Continual Strategic Review

Management and the Board have evaluated, and continue to evaluate, a variety of strategic options for the Company, as well as its individual operating segments and assets, that prioritize the Company’s overall value. This comprehensive strategy includes concentrating on the Company’s core metal fencing products, its largest and most successful product category, significantly improving operational efficiencies and cost structures, and actively monetizing non-core assets. The Company will pursue opportunities to sell excess inventory, and explore collaborative alliances and business partnerships to best monetize non-core assets and business lines which may include the Company’s industrial lumber subsidiary, selective pet assets, its wood fencing business, and sale of certain real estate assets. Further, the Company is commited to continuing to reduce operating expenses by an additional $1 million to $3 million annually. It is the Company’s intent to exit fiscal 2026 with a business model that is sustainable in the long term, leveraging the current value of non-core assets to fund its core growth strategy and deliver enhanced value to shareholders. Strategic options under consideration may include mergers, acquisitions, divestitures, joint ventures and other business collaborations and partnerships that would potentially involve specific assets or business lines of the Company. The Company engages in preliminary discussions with third parties from time to time regarding a variety of potential transactions. There can be no assurance that these discussions will result in definitive agreements or the completion of any transaction. The Company does not intend to provide further updates on these discussions unless and until a definitive agreement is reached.

Recent Key Activities

  • Overhead & Administrative Expense Reductions: The Company is executing on a plan to further reduce operating expenses by approximately $1 to $3 million annually through warehouse optimization and administrative expense cuts.
  • Sale of Excess Lumber Inventory: Recently, the Company’s primarily lumber customer gave notice of its intention to transition away from our consignment arrangement in calendar year 2026. Although this consignment arrangement provided Jewett-Cameron with meaningful revenue, it was a low-margin, low-profitability business. We currently have approximately $5 million in excess lumber inventory acquired in direct support of this consignment program. The Company is currently in discussions with this customer and other third parties regarding the purchase of excess lumber inventory.
  • Sale of Excess Pet Inventory: Demand for some of the Company’s pet products remains slow amid overall weakness in the pet market. As a result, Jewett-Cameron continues to have excess pet inventory at its warehouse. The Company is working with third-party liquidators to sell this high-quality, slow-moving inventory, which will generate cash and reduce warehousing costs for these products. Since we expect to sell this inventory at lower prices, we have increased our allowance for obsolete inventory by $650,000 in fiscal 2025 over our allowance in fiscal 2024.
  • Potential Transaction Involving Greenwood: The Company is reviewing potential transactions that could enhance the overall value of Greenwood, our wholesale distributor of a variety of specialty wood products focused on the transportation industry.
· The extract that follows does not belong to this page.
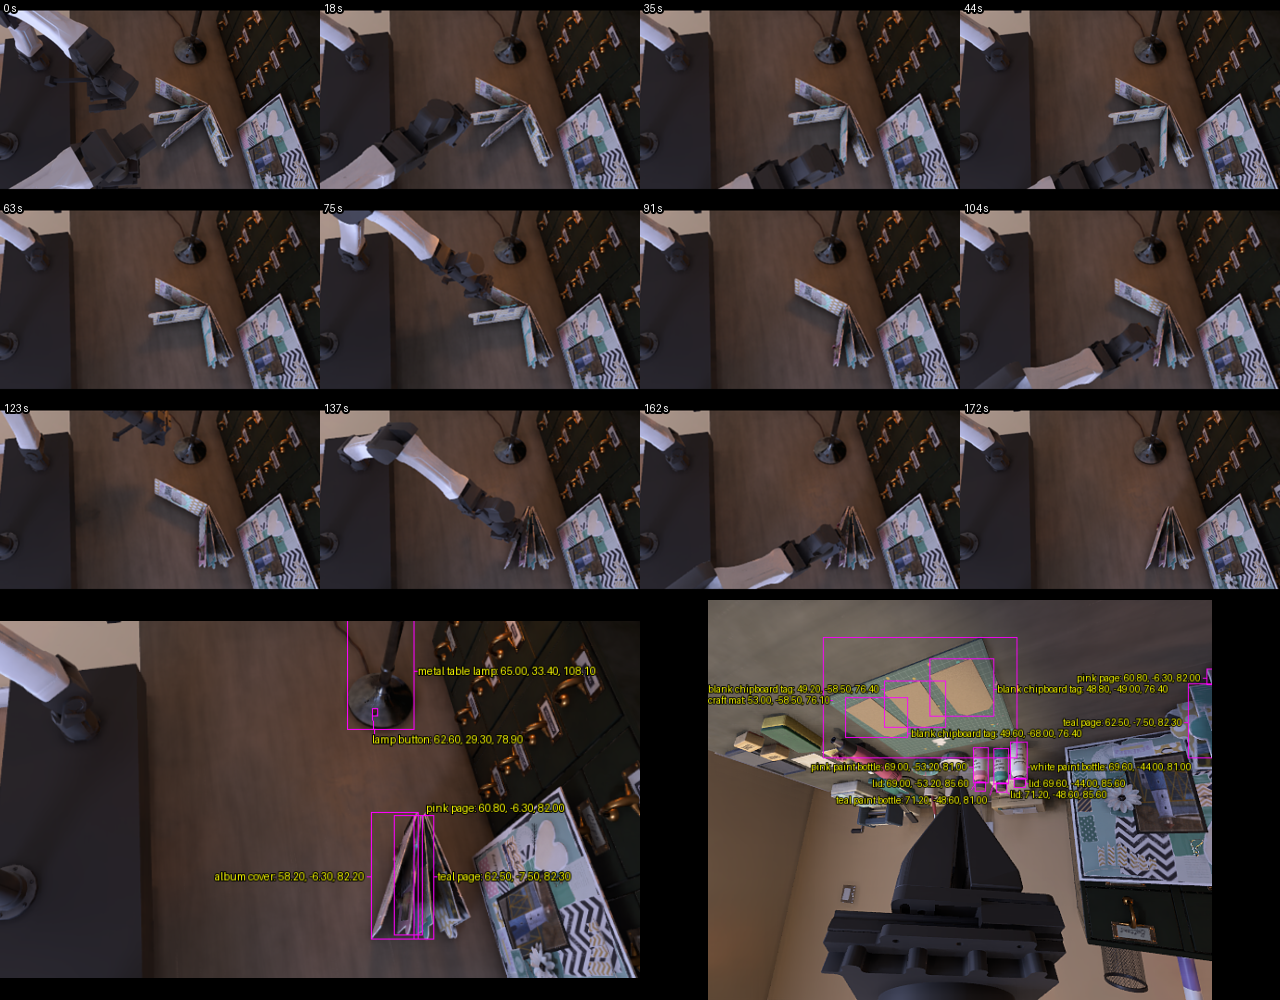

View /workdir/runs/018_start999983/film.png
These transactions may involve a sale, joint venture, merger or other collaborative arrangement.
  • MyEcoWorld: The imposition of the new tariffs beginning in February 2025 made the Company’s products less price competitive, making growth in the grocery segment much more challenging. Going forward, Jewett-Cameron will be focusing on expanding upon its successful introductions into big box stores where the Company has existing strong supplier relationships. An additional consideration would be foreign markets that are unburdened by the new U.S. tariffs making these products more competitive.
  • Sale of Seed Processing and Storage Facility: The current sluggish economic conditions in both cities near the Company’s former seed cleaning property and in greater Portland have reduced the previously perceived need to quickly expand the urban growth boundary, including extending it toward the area containing the Company’s seed property. Therefore, any inclusion of this property in expanded urban growth boundaries or a reclassification of the property from its limited rural industrial classification now appears unlikely in the short term, given the prevailing economic and political environment in the surrounding area. Accordingly, the Company has relisted the property at a price of $7.223 million. The property currently has a book value of $566,022 and is unencumbered.
  • Sale of the Innovation Studio Property: The Company has also listed for sale its innovation studio property in North Plains, Oregon, at a listing price of $795,000.
  • Line of Credit: As of August 31, 2025, Jewett-Cameron had borrowed $2.1 million against its credit line with Northrim Funding Services (“Northrim”). Under the current terms of the agreement, Northrim provides short-term operating capital by either purchasing the Company’s accounts receivable or issuing a loan against a portion of the Company’s inventory position. The maximum the Company may borrow against the line is currently $6 million. As of November 28, 2025, borrowings under this line were $4,304,853. Jewett-Cameron is currently in discussions with Northrim to adjust the credit line to increase the maximum borrowing computation, thereby providing the Company with additional financial flexibility and increasing the maximum amount available to it.

Financial Results

Fiscal 2025 sales totaled $41.3 million compared to sales of $47.1 million in fiscal 2024, a decrease of 12%. The Company’s sales during the first two quarters of fiscal 2025 were up slightly compared to the same quarters of fiscal 2024. Announced in February 2025, the implementation of new import tariffs, particularly on steel and aluminum products, disrupted the markets and caused both consumers and retailers to pause or suspend their purchases of affected products. While many companies rapidly increased their prices to reflect their higher product costs, existing customer agreements prevented Jewett-Cameron from immediately passing these costs on to customers. Our customer relationships are such that any of our price increases must be consented to by the customer. The customer may not agree to any increases or negotiate lower price increases, and any changes may only be accepted after 30 to 90 days, or longer, if at all. Ultimately, many of our customers did not immediately accept higher prices for our products which we adjusted in response to the increased costs associated with the tariffs and global trade disruption. The frequent changes to tariff rates since February also caused some of the price changes we instituted in response to become obsolete before we could pass them on to our customers. This forced us to spend time to recalculate the new prices and begin the process of presenting them to, and negotiating with, our customers again, which further affected our ability to recapture our higher costs through increasing our sale prices.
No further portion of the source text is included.